Calvino was a poststructuralist and a postmodern man. This means that while he appreciated all the binary opposites and beautiful symmetries he was not buying any mythologies. He was no occultist, concerned with learning heavy stuff between heaven and earth by heart, and he didn’t give a damn about the symbol. Calvino was a man of letters. And he took the visual image’s own word for it. For instance, and unlike some Golden Dawn folks who decided that the now 400 years old card of the Lover in the Marseille lore is about the marriage between heaven and earth, Calvino took a good look at what the image communicates beyond the symbol and decided that not only are we dealing here with a man unable to decide between two women, but that if we also looked carefully we could see that that choice has already been made. The Lover, with his hand firmly planted onto the blonde woman’s crotch, while flirting with the smart one over his shoulder, is nothing other than a deceitful bastard merely enforcing what some other clever writers have emphasized ever so eloquently.
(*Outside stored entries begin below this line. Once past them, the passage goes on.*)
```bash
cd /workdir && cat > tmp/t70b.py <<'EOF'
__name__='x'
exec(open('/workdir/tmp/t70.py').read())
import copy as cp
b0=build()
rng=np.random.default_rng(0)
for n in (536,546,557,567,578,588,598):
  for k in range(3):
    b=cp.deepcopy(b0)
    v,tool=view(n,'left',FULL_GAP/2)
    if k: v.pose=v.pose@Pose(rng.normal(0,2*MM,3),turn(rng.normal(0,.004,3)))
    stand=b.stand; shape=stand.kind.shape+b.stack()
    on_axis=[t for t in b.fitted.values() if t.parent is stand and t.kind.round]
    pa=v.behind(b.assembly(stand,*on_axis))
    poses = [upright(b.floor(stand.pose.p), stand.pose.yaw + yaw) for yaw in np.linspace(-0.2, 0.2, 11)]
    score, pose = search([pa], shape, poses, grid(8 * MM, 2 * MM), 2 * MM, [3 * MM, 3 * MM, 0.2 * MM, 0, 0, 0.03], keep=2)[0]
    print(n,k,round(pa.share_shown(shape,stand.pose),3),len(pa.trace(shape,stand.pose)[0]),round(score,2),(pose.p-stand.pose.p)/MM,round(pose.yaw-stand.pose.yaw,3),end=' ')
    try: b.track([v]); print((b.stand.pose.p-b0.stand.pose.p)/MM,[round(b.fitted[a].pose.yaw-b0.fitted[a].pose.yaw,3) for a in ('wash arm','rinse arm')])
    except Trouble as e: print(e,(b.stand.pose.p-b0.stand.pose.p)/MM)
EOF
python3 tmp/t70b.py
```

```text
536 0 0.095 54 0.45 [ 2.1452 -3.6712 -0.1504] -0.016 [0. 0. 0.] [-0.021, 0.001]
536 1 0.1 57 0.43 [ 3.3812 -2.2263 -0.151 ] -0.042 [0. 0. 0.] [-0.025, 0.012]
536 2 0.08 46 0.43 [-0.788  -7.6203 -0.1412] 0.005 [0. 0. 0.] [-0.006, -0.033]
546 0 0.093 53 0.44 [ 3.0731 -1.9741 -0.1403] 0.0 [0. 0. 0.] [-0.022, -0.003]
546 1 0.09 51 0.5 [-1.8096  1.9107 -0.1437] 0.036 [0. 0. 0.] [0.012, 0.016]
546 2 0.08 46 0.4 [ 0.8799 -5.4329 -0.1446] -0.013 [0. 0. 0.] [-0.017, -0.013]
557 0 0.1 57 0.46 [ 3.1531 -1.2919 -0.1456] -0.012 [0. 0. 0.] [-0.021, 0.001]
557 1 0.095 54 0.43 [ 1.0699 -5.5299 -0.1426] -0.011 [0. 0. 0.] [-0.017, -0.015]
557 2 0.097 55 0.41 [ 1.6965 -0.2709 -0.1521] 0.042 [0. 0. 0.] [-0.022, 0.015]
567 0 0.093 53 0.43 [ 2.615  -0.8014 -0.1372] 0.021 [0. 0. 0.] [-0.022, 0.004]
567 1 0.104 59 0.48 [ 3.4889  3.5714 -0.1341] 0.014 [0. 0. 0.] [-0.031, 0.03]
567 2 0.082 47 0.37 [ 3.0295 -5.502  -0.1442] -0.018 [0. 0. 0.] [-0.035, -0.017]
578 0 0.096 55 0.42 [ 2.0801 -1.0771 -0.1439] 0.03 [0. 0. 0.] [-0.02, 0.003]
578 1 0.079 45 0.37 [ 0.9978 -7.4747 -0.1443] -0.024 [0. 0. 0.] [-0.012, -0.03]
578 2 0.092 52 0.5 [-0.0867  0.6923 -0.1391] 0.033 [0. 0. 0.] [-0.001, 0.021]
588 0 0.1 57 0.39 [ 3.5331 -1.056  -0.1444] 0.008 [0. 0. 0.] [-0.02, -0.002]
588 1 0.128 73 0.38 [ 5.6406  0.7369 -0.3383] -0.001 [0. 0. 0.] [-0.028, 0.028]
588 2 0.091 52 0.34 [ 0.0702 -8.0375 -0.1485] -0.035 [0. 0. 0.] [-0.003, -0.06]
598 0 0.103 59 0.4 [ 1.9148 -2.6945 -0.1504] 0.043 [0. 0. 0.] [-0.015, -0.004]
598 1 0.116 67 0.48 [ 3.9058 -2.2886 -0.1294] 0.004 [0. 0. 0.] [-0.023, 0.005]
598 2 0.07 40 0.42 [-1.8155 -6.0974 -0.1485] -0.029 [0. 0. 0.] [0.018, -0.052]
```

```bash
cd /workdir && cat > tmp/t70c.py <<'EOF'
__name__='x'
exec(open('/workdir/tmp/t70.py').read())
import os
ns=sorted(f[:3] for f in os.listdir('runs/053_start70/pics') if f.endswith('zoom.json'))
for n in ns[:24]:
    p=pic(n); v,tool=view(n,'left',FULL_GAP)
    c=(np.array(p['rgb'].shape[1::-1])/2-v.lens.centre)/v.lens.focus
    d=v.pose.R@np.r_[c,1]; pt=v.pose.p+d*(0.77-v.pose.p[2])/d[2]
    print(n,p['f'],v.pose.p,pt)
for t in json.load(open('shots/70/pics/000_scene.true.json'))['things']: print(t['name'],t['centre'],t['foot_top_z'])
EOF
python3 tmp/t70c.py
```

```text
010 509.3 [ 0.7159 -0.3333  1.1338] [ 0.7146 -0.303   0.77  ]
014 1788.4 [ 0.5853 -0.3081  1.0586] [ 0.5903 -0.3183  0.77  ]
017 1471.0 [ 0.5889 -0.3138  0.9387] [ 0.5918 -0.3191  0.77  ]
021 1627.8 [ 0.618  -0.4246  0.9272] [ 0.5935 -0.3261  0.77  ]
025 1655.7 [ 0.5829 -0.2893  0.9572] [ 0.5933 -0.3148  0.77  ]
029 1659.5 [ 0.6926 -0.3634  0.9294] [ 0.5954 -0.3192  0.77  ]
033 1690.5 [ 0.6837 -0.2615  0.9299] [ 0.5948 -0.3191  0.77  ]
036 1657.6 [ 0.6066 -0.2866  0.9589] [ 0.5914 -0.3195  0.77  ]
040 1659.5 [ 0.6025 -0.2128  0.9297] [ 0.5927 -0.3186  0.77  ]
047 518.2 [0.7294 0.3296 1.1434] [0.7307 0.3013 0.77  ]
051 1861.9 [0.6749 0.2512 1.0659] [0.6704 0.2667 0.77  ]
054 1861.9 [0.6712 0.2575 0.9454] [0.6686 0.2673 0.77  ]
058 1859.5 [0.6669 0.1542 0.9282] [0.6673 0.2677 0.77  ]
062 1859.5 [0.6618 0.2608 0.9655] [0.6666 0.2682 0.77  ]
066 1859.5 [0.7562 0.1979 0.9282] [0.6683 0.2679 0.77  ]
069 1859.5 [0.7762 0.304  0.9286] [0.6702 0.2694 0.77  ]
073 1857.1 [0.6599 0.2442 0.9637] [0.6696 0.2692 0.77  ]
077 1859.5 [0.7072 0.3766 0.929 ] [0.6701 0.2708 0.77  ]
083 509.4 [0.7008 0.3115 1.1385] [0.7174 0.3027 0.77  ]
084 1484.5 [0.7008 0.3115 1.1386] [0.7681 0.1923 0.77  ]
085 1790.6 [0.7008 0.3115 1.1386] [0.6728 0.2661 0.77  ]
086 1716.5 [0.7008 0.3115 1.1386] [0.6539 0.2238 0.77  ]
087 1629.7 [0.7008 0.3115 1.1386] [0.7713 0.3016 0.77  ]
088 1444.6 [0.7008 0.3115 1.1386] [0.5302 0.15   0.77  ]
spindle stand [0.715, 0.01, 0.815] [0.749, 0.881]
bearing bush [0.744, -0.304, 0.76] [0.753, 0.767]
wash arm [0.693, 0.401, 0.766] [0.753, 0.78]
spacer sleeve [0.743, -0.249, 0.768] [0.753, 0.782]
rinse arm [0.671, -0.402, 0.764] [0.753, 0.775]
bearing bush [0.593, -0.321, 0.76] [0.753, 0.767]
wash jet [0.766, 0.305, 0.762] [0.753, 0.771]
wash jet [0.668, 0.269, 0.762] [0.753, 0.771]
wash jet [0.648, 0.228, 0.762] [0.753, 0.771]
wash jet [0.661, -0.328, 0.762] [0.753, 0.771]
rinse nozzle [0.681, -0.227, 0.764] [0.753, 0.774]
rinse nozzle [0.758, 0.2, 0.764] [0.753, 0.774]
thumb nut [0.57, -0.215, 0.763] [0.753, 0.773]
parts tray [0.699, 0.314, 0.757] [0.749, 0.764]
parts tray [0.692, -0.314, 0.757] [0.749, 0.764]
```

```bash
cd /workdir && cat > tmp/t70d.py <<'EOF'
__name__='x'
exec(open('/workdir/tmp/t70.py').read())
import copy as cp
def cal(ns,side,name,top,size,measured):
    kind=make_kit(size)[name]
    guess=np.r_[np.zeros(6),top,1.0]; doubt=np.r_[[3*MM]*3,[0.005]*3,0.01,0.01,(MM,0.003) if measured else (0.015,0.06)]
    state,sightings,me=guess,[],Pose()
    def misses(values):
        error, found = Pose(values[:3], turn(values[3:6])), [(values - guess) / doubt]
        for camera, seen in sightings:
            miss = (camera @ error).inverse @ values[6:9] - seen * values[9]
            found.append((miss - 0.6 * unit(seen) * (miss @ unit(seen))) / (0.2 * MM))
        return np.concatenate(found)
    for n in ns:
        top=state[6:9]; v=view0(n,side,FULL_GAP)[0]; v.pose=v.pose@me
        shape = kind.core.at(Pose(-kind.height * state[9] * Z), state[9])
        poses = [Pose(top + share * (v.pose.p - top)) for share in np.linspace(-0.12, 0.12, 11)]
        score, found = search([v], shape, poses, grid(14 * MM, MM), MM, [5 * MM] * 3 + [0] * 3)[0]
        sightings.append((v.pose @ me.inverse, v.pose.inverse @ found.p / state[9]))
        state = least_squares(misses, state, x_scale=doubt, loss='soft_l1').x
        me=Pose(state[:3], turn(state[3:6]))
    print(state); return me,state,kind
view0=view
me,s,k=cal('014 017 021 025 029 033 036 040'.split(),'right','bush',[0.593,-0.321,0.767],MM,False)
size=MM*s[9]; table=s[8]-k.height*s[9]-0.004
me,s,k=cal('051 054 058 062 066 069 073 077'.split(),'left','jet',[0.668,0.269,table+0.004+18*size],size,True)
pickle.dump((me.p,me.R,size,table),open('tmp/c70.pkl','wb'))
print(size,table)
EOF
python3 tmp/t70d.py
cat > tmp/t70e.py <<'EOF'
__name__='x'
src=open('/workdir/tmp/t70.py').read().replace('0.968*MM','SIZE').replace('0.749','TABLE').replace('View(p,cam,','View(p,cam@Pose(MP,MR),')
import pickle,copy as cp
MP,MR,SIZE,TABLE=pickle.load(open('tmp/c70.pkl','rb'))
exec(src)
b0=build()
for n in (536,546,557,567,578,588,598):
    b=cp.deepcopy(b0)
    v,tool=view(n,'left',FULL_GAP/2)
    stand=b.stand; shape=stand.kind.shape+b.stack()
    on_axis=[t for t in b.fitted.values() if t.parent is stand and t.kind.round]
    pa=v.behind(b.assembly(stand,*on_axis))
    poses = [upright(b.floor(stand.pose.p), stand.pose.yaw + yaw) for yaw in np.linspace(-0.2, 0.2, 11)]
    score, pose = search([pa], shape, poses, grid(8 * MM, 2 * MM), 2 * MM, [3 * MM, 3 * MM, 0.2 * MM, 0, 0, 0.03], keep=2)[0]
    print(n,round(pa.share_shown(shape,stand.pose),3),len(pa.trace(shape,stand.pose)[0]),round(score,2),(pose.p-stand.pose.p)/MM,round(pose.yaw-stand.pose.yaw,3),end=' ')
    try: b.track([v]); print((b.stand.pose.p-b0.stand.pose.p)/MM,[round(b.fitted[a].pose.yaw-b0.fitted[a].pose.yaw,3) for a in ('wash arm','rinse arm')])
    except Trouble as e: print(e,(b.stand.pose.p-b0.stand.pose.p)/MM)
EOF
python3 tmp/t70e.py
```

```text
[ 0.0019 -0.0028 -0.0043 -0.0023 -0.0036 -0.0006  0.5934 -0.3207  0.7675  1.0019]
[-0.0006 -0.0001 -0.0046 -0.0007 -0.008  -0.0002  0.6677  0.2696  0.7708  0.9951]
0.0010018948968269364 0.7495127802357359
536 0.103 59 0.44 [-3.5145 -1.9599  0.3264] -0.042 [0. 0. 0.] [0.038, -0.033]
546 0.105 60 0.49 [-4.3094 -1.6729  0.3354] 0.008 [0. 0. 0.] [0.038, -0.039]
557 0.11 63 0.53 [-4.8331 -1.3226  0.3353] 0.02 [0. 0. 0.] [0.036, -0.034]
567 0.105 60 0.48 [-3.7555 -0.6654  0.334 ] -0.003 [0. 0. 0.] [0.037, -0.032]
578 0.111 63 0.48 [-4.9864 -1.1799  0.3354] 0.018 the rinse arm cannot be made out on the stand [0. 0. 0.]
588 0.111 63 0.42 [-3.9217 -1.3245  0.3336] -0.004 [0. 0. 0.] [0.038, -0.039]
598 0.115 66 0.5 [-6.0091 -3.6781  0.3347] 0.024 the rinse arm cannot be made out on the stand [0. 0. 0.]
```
In the words of Nabokov: men always want to fuck Eve – as she looks like their mother – while being forever fascinated with Lilith – who doesn’t give a damn about reproduction. In the face of having to choose, or pretending that we do, for whatever reason, we have Calvino’s word for it that things are really much simpler than we imagine. Thus he says in the Castle: “Every choice has its obverse, that is to say a renunciation, and so there is no difference between the act of choosing and the act of renouncing.”
In ho
nor of Calvino’s birthday, I pulled 3 cards for him, wishing to see what he might communicate from beyond the grave, and what might be Calvinesque par excellence. Here’s what I got:
CINQUE DE DENIERS (FIVE OF COINS), LE FOV, CINQUE DE COUPES (FIVE OF CUPS)
Keeping with the tradition, here’s the 30-second interpretation – as it really doesn’t take any longer to figure things out:
Don’t be impressed by the exciting core of things, material or emotional, that are seemingly external to you. You are yourself this very center, forever caught in the paradox of ‘no difference between the act of choosing and the act of renouncing.’ Squeezed between the fives, now you let go of the money – and renouncing the establishment’s cat scratching your balls – now you’re ready to get drunk, giving in to the temptation of believing that love can make you feel special. The Fool is what has always been: the truest to his unstable nature, and therefore the most stable. The one who believes nothing and assumes no responsibility for any claims, except perhaps this one: freedom doesn’t have to cost anything at all.
While writing these words, I’m thinking of yesterday’s event, when, over fancy beer at the local pub, The Bishop’s Arms in Jönköping in Sweden, I pulled these cards for myself in connection with musing over the freedom to do what Calvino did, whatever the fuck he wanted. Read more Tarot. But how? There’s no tradition for it here in Scandinavia, not any that is worth much. I got these cards:
LA PAPESSE (THE HIGH PRIESTESS), LE CHARIOR (THE CHARIOT), JVSTICE (JUSTICE)
‘Jolly good,’ I said to myself: forge ahead with the knowledge you have, and go goddamn professional.
We bow to Calvino tonight, to Enrique Enriquez, and to our partners, who, although not Marseille’ists, pay close attention.